New York, Jul 12, 2004

The Universal Product Code, that ubiquitous rectangle of numbers and stripes, marked its 30th year in June. The UPC, approved as an American National Standard in 1995, was originally created to help grocery stores speed up the checkout process and keep better track of inventory. While the UPC—the most common version of the so-called bar code—was initially received with wariness and mistrust, it has since spread to virtually all retail products due to its overwhelming success, changing the course of supply-chain management forever.

The Uniform Code Council (UCC), an ANSI member and accredited standards developer, is the organization that administers the UPC. “The Uniform Code Council is proud of the many ways the UPC bar code has improved business and brought convenience and benefits to consumers around the world. This bar code has become a real business icon. It gets better with age,” said Michael Di Yeso, president and COO of UCC.

The UPC is composed of a row of 59 black and white bars that vary in length that are read by a scanner. Printed beneath the bars is a series of 12 numbers, which together identify the manufacturer and the specific product. A manufacturer applies to the UCC for permission to enter the UPC system, and pays an annual fee for the privilege. In return, the UCC issues the manufacturer a six-digit manufacturer identification number and provides guidelines on how to use it.

In 1977, EAN International, the UCC’s global partner, began commercializing a 13-digit companion bar code to the UPC called EAN-13. The worldwide success of both symbologies became the foundation for the EAN.UCC System of bar code and electronic commerce standards, which are used by over one million companies to facilitate efficient commerce in 141 nations. EAN International and the UCC have announced plans to rename their organizations GS1, with a planned rollout in 2005. The global headquarters will be in Brussels.

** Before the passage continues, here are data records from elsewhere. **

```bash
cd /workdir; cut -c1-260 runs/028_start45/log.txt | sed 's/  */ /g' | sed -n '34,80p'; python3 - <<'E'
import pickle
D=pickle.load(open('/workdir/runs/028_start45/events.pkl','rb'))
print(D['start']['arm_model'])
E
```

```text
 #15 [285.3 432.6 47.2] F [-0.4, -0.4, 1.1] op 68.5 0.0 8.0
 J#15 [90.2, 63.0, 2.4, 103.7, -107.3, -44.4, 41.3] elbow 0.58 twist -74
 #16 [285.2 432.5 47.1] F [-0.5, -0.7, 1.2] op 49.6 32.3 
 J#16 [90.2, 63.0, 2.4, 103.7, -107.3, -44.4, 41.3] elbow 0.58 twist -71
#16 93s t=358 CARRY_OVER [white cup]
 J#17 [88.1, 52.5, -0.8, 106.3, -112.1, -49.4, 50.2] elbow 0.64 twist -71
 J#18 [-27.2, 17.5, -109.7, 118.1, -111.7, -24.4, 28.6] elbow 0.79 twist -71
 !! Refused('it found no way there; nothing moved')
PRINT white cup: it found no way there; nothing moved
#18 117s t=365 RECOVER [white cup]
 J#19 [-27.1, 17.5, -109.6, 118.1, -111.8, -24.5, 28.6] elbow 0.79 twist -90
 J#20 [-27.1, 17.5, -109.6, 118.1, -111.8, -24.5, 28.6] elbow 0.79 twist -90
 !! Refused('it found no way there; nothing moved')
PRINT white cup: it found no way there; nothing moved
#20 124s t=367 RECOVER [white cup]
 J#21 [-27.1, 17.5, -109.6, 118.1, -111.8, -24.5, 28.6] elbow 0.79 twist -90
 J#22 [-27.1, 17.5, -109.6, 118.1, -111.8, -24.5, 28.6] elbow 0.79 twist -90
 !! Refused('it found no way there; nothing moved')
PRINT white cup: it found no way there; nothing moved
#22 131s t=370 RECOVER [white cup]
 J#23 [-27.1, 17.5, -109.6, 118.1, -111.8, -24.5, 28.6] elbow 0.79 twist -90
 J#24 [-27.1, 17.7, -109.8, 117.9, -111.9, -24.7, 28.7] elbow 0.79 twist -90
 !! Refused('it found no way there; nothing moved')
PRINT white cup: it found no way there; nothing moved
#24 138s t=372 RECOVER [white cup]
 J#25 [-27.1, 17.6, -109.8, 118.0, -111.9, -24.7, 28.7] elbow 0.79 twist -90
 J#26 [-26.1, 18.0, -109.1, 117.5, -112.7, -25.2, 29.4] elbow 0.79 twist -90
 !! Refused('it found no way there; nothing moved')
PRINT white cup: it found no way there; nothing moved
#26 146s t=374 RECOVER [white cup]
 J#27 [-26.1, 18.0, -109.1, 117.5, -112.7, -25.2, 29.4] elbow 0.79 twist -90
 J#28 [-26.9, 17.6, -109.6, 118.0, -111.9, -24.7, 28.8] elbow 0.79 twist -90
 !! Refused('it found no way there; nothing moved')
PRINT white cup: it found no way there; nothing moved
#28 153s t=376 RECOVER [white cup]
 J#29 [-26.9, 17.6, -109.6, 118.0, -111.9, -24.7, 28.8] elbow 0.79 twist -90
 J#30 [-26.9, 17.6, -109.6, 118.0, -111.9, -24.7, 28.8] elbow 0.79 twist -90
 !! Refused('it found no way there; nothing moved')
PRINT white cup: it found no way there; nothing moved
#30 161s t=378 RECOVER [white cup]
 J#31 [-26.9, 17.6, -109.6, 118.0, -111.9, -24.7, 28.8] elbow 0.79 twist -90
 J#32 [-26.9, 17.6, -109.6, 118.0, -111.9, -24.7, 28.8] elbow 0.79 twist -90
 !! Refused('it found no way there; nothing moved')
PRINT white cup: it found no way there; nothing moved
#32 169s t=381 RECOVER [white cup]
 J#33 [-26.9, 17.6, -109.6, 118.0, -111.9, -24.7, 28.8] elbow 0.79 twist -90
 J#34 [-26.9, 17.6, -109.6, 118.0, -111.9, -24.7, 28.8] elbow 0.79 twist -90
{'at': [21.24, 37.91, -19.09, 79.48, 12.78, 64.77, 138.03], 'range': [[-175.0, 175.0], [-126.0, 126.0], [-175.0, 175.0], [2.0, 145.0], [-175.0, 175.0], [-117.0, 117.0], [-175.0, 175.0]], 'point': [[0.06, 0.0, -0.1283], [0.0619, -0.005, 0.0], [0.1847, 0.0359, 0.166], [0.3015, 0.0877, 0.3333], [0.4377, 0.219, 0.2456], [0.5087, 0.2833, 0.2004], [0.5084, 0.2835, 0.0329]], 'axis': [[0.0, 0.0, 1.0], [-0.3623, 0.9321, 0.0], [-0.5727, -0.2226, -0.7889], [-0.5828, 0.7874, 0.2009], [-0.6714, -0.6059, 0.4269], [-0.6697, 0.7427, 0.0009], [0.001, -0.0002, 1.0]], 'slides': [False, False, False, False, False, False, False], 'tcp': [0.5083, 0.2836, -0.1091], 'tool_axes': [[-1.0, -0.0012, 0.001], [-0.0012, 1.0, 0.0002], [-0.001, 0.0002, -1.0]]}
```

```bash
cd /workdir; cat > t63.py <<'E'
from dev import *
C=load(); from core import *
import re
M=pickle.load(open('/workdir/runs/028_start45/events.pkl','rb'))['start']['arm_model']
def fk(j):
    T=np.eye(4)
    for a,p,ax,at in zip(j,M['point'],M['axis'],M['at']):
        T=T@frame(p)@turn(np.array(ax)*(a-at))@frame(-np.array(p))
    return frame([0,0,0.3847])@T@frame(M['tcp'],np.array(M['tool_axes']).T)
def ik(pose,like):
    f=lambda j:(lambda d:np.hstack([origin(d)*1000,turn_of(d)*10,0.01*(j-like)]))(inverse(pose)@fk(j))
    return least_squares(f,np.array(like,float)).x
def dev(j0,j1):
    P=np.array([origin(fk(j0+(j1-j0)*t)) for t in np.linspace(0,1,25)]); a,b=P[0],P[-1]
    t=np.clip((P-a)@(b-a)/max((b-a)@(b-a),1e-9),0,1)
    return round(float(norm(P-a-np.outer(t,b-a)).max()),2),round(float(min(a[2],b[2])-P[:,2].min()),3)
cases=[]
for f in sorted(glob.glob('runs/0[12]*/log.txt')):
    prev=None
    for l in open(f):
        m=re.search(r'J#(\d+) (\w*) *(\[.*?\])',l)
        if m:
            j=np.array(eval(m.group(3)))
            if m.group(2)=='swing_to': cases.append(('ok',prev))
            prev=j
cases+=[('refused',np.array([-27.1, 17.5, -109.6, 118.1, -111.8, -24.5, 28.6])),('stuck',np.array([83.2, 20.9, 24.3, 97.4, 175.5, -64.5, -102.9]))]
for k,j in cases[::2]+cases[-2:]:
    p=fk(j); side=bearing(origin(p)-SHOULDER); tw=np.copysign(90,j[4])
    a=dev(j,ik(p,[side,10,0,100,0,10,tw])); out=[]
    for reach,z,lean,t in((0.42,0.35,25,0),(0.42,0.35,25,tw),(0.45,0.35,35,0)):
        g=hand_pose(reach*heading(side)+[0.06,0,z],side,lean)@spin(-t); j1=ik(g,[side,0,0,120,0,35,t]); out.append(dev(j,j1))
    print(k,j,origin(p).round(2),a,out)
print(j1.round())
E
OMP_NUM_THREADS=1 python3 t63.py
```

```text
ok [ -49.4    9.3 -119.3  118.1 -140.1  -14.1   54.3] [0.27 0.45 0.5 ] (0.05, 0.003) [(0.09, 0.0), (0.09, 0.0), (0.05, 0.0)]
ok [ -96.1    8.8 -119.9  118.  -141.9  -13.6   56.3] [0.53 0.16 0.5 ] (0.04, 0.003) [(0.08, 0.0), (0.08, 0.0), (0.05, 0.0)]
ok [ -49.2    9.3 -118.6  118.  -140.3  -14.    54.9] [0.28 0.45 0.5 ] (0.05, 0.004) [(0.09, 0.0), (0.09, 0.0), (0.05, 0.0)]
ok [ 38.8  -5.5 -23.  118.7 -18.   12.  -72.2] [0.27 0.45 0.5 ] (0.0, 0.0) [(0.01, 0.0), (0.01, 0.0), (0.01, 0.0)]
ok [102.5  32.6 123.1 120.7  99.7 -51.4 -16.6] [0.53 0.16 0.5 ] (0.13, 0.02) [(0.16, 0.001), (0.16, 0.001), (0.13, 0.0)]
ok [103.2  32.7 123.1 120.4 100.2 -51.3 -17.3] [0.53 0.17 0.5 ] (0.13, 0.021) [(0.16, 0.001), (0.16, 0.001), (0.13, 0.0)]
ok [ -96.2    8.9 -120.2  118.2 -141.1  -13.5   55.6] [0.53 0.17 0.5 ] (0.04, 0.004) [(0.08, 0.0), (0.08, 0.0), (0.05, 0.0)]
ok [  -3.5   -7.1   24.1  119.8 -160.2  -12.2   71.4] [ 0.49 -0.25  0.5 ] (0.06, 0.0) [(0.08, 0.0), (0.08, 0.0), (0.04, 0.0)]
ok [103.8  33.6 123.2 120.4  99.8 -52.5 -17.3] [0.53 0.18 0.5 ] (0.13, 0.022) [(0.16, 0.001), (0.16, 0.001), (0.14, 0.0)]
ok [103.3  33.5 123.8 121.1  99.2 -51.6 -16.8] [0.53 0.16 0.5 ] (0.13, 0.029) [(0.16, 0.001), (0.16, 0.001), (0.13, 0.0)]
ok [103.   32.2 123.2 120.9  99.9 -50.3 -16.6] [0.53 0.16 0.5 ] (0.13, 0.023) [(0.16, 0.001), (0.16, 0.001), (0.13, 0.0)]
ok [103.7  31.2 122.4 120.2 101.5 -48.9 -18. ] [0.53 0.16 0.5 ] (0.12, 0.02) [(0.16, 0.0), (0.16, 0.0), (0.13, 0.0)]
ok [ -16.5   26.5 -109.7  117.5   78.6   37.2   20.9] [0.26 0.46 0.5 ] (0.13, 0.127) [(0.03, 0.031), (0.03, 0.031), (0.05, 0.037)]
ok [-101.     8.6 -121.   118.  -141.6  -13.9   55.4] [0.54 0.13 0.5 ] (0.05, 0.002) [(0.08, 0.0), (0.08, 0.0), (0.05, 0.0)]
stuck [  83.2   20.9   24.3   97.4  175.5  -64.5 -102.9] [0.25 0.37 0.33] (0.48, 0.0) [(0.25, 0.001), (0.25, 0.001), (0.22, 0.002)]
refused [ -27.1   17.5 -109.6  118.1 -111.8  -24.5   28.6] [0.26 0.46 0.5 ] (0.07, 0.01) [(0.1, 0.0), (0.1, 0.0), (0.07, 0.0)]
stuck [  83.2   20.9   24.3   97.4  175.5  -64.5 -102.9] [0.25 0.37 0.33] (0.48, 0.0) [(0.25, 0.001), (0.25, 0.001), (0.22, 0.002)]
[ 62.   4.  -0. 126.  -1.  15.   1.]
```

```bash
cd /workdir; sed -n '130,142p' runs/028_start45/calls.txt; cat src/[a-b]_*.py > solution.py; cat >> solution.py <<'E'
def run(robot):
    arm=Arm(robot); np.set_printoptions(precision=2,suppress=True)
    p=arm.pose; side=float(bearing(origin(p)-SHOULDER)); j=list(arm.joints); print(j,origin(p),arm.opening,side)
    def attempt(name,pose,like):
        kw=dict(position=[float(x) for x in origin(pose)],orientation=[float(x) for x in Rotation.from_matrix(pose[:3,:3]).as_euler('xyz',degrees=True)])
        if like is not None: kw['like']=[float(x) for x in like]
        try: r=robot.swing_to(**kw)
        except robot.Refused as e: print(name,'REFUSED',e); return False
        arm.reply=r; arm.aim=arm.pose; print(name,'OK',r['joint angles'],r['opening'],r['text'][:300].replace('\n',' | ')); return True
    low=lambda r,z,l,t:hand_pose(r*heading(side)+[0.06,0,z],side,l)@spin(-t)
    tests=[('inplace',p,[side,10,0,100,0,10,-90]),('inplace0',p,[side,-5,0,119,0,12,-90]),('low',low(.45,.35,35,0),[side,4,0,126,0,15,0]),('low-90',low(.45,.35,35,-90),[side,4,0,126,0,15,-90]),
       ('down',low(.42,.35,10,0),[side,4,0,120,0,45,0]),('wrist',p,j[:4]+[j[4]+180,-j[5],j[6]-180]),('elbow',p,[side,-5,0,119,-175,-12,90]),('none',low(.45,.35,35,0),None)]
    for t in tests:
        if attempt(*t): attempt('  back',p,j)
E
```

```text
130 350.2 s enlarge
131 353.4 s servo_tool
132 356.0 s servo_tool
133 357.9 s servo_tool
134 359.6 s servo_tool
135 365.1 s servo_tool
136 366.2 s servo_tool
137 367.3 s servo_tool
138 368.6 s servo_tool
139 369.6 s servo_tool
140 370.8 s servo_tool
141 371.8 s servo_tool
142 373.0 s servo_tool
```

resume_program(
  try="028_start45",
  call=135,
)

With this change, the UPC will move from an American standard to a global bar code standard called the European Article Numbering Code, which will have 13 digits as opposed the UPC’s 12. North American bar-code scanners will be required to read the 13-digit codes by January 2005. The 12-digit codes will not be obsolete, however; systems that can read 13-digit codes can also read 12-digit codes.

The UPC’s success has allowed the UCC to introduce new standards initiatives to benefit consumers and industry. Reduced Space Symbology, a smaller “bar code cousin” to the UPC is now being used to mark small healthcare items, such as vials, blister packs, ampules, and syringes. Earlier this year, the U.S. Food and Drug Administration (FDA) mandated that pharmaceutical companies bar code their medicines down to the unit of dose so that they can be scanned in hospitals and endorsed Reduced Space Symbology as a means to reduce medication errors. Mr. Di Yeso said, “It is gratifying to think that the same bar code technology we developed 30 years ago to save time in the grocery checkout lane will now be used to save lives.”

The UCC is also in the process of working with industry to standardize and commercialize its newest innovation called the Electronic Product Code. This “wireless bar code” will use low-power radio frequency tags and readers to automatically capture information like bar coding.